Plastic waste: the inaudible warning bell

Nov 8, 2022

The earth will continue to rotate. But it will churn out the living species, leaving the existing species and human establishments as fossils for the next line of species. The toxic synthetic waste that we dump daily will roll deeply down into the soil to make the future fossils. Plastic waste may only be one of the accidental contributors to the imminent species-churning process through a clean-up of the earth if we continue to neglect all the warning bells.

Every day, a fraction of the toxic waste polymer enters the human body. Somehow, we cannot stop taking in synthetic polymers as we live in the plastic era, which we consider a low-cost substitute for heavy-weighing metals like steel and aluminium. Plastics contributed their share to making our modern life more luxurious and stylish, of course with inexplicably more dangerous consequences. We need everything packed in grant style and hygienic. Modern enterprises have set packaging norms for their vendors to follow. Plastics have become our first choice as we do not want ugly packaging. Now they have become unavoidable in the flourishing packaged food industry.

The low-cost plastic packaging material is a cost-saver for them with an aesthetic advantage.
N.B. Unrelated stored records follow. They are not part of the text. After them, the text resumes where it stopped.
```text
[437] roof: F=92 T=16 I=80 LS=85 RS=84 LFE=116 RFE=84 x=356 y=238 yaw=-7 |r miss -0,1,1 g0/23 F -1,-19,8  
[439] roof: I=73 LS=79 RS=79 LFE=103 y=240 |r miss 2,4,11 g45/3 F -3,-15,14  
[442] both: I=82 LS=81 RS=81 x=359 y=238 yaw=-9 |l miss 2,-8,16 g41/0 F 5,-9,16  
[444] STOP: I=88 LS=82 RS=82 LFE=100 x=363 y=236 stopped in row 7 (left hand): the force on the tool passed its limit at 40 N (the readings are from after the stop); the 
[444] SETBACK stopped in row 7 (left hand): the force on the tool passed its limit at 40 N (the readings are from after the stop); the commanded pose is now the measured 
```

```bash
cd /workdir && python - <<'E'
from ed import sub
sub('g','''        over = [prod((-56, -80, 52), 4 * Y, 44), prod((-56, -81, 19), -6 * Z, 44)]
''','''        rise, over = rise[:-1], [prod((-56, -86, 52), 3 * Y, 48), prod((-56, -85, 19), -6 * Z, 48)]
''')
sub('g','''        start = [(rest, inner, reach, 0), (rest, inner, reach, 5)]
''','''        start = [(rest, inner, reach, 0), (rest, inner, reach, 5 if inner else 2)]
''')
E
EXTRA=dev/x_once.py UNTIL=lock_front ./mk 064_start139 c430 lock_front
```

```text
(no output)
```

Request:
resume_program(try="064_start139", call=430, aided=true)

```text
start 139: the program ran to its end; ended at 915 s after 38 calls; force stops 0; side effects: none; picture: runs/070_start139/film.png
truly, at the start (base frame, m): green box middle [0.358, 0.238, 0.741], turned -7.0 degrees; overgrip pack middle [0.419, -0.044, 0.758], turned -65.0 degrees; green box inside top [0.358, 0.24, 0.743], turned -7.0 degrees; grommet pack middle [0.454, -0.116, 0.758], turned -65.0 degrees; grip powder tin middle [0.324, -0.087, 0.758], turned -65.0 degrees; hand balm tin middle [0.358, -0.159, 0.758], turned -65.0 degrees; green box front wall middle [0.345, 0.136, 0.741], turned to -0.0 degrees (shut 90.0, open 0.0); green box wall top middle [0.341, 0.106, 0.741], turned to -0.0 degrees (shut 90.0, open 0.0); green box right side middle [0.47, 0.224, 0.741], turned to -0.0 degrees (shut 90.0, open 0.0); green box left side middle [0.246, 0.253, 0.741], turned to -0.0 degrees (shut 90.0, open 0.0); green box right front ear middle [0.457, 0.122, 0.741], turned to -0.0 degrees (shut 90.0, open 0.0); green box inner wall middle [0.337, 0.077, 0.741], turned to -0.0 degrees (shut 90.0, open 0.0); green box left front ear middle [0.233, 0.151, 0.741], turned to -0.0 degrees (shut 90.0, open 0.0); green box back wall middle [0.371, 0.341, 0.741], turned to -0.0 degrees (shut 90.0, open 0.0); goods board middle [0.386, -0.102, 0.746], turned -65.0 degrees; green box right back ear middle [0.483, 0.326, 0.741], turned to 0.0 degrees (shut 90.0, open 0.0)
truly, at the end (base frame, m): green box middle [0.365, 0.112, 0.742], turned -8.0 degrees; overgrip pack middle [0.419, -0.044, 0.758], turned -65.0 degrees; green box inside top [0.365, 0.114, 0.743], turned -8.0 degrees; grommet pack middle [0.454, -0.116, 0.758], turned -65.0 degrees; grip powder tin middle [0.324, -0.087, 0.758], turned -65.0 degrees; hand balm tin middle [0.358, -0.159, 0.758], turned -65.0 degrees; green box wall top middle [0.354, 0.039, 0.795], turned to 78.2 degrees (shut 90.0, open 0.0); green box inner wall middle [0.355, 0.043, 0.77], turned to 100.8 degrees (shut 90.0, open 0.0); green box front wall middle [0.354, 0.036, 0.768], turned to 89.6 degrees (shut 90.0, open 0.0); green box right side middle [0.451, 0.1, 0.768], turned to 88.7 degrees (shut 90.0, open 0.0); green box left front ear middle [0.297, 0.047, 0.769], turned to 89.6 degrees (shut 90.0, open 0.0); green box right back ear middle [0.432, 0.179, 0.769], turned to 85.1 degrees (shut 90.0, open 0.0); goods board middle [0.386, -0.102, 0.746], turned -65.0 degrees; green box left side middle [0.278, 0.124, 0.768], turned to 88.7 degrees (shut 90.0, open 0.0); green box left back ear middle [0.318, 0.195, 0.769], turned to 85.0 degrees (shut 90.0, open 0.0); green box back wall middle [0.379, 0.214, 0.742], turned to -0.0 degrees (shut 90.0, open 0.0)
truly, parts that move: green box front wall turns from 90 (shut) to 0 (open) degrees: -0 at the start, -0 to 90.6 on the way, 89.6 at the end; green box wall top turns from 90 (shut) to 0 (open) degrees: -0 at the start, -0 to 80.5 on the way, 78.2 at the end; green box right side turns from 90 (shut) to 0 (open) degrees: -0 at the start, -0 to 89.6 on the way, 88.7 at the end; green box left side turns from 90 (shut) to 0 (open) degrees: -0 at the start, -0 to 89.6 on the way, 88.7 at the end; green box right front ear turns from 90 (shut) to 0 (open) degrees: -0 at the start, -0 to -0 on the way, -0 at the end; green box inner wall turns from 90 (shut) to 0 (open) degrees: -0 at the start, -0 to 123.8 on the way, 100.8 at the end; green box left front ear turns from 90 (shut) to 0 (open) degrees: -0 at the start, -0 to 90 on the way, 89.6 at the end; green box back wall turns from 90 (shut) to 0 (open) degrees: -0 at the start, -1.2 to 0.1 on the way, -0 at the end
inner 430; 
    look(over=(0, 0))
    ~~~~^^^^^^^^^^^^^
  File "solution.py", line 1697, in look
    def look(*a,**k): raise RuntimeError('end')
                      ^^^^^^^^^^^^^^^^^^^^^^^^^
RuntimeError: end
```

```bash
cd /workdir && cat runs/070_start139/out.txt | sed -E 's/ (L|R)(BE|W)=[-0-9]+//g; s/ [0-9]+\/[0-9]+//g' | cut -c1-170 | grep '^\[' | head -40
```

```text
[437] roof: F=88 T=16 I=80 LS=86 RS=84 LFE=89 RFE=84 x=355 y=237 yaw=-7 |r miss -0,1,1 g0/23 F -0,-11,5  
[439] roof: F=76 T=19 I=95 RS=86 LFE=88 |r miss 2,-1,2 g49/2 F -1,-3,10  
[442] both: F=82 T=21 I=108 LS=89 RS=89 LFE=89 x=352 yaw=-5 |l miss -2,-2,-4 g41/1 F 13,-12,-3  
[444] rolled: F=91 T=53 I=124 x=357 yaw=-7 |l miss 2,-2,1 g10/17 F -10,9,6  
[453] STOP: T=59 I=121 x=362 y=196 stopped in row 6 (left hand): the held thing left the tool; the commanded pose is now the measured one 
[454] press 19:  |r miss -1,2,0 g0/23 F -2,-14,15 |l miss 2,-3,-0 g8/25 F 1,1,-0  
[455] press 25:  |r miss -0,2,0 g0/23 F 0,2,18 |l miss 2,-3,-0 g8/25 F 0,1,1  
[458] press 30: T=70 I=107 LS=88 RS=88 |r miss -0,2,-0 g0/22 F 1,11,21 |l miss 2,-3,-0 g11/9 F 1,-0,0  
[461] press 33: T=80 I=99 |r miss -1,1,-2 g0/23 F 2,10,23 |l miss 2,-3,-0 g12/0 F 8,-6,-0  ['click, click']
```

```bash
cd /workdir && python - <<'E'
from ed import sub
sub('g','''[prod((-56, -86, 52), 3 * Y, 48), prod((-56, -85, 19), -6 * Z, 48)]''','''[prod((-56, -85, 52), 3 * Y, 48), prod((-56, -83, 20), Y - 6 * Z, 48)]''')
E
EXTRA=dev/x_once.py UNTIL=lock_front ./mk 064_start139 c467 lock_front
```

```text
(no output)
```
The rapid growth in the urban economy and the consequent lifestyle changes trigger the demand for packaged foods. Set aside the industry and luxurious lifestyle, plastics have become unavoidably omnipresent across the land, including forests, rivers, and ocean beds. We can’t find a spot around us where there are no plastics. Animals and fish consume plastic particles without knowing the toxicity of the synthetic polymer. That eventually enters into humans to cause cancer and other life-threatening diseases.

One may naturally ask how the plastic waste dumped by us enters our bodies. The answer lies in the food we eat. The waste we regularly throw out mixes with the soil and water to pollute the environment. So many chemicals, plastics, and other hazardous substances enter the soil through landfills to emit carbon dioxide and methane into the atmosphere. Trees and plants which we grow for our food absorb them. Domestic animals like cows, pigs, and livestock somehow consume plastic materials.

The micro particles of plastic mix with the drinking water and the sea to affect marine life in many ways. Eventually, they come to us in the form of delicious foods. Plastic waste dumping has already threatened wildlife. A cup of coffee a day alone generates an average 20-gram plastic waste in multiple ways. Globally, such waste accounts for thousands of tonnes. Studies say we consume plastic equivalent to a credit card size every week.

Despite our knowledge of it, we cannot do away with the use of plastics in our daily life. The more we consume, the more waste we pile up. Millions of tonnes of plastic gush out of big and small factories every day. More or less the same volume of waste also gushes out into the streets to jam the drainage and fill the sprawling dump yards. The rising debris burdens the earth.

In the long run, it would adversely affect our living ecosystem, far more dangerously with an ecological imbalance than we worry about now. Nature creates no waste on earth as it recycles everything to support the living system. But we process every available natural resource to produce synthetic materials and carbon. All research and studies are on the upper side of the hand. But we overlook the dangerous volume of waste we dump on the earth each day.

One day, the earth will clean up everything to make all our establishments the fossils for the next line of species, similar to the fossils that have made up our mineral resources. In the cleanup, humans will vanish from the earth. The waste we dump may only be accidental and too late to regret. Waste is universal, seemingly ready to roll deeply into the soil. Whatever you give, comes back to you, is an abiding adage. Let us remember it.